テキスト自動要約
以前書いた「自然言語処理ことはじめ」と一緒に買った本。
自然言語処理分野の研究者である奥村氏と難波氏が書いた、テキスト要約については数少ない日本語の文献です。
テキスト自動要約とは、ある文をより短い文に自動的にまとめる技術で、Web上に蓄積されている文書の数が爆発している今、情報へのアクセスを容易にするために重要な研究分野です。
本書は、研究者向けの内容なので、場所によっては専門用語が使われるところもあり、このあたりの分野をまったく勉強したことがない人はとっつきにくいかもしれません。
著者も前書きで述べているように、本書はテキスト自動要約の研究を全体的に取り上げているため、それぞれの話の詳細は取り上げておらず、実装をしたい人にとっては物足りない内容かと思います。

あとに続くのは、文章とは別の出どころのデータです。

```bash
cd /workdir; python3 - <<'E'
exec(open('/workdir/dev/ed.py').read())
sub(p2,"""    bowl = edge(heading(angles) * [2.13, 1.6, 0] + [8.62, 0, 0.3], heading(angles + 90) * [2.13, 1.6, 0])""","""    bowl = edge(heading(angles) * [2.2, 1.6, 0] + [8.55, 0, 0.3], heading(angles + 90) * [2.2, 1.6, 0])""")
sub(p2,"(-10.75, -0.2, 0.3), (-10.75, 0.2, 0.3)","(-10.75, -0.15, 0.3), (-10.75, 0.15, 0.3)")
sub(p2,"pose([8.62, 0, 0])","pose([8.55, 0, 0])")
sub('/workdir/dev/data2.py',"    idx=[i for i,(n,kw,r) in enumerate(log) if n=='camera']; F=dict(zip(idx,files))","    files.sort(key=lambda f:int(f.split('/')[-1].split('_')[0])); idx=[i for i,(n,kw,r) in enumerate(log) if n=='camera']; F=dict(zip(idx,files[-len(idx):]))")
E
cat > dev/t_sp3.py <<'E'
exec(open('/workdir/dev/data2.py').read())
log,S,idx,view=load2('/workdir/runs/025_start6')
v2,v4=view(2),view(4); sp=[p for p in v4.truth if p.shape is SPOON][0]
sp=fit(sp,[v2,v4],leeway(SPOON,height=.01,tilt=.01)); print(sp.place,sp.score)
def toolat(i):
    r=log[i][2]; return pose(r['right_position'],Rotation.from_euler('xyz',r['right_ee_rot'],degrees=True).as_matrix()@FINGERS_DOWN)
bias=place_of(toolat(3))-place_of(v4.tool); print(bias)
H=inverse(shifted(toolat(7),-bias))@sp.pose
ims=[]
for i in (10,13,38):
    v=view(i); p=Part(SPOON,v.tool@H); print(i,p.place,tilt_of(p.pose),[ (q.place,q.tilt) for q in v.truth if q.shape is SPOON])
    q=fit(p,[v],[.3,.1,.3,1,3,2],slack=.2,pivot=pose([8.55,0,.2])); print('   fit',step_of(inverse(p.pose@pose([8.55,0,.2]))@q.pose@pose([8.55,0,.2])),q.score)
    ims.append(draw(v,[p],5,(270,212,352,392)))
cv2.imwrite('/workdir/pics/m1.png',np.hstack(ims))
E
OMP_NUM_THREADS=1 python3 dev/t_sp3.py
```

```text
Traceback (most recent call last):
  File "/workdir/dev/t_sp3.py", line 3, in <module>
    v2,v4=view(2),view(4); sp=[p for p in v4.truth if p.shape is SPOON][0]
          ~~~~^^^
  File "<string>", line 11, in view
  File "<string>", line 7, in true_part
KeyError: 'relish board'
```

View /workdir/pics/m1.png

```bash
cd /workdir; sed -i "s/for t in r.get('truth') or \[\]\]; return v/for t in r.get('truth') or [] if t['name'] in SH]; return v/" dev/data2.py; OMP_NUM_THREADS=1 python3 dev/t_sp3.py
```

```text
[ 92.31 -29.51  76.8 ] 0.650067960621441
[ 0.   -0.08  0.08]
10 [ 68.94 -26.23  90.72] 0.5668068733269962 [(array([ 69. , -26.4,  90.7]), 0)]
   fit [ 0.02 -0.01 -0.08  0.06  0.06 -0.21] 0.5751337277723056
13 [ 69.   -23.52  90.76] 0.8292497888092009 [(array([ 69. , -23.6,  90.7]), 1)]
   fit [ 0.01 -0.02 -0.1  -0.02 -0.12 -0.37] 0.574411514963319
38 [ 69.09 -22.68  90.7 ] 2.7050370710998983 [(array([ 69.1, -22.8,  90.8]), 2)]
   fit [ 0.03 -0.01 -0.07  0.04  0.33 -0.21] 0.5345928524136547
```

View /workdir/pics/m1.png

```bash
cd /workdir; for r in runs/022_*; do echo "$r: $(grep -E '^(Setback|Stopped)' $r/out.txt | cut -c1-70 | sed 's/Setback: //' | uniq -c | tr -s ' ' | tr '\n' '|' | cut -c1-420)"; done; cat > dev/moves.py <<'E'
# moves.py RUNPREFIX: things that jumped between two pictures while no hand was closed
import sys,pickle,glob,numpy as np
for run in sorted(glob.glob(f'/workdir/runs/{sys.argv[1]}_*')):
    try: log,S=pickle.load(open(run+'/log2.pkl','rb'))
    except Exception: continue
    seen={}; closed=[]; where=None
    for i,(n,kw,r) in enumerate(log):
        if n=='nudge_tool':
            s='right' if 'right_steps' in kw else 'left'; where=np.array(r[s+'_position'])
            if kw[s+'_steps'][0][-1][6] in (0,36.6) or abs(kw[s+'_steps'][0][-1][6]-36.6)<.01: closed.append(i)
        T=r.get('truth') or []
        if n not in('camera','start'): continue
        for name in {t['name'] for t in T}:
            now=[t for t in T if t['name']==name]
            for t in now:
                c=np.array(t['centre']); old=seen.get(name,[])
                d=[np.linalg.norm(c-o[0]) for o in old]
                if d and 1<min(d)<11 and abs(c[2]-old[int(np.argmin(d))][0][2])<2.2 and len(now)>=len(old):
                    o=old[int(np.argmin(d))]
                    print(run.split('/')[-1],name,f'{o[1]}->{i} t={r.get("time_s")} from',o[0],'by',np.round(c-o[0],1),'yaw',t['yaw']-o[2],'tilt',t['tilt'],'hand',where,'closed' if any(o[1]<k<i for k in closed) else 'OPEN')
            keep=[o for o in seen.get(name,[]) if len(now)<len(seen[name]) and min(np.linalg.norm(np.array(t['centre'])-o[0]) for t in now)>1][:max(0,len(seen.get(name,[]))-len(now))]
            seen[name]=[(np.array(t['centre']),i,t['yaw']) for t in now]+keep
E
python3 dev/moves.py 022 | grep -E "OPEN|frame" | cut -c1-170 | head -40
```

実際に使えるレベルのものになると、構文解析やシソーラスの利用も必要になってきますし、重要度の指標を組み合わせて決定木などで機械学習を行ったりするので、もっと詳しい知識が必要になってきます。
テキスト自動要約の手法や論文が広く取り上げられているので、この分野について勉強を始めたいと思っている人にはよい本だと思います。
Web page of Summarization in Okumura-Lab
上記のページに、本書で取り上げられた文献などの情報がまとめられています。
余談ですが、著者の一人である奥村氏の研究室では、ブログ検索で以前話題になったblogWatcher(ブログウォッチャー)を開発しています。
本書の具体例で個人的に興味深いもの
http://cyclone.slis.tsukuba.ac.jp/
様々なページから言葉に関する説明を自動的に集めて、辞典のよ
うに使うためのシステムです。
Multi-document Summarization by Visualizing Topical Content[PDF]
ニュース記事の集合を意味空間という二次元平面に配置するシステムについての論文です。
関連文献
- 自動要約 ・・・ 本書の著者らが書いた訳本。
- 文章構造と要約文の諸相 (日本語研究叢書 (4)) ・・・ 要約を研究している人なら知っているであろう本。人間がやった要約事例を分析しています。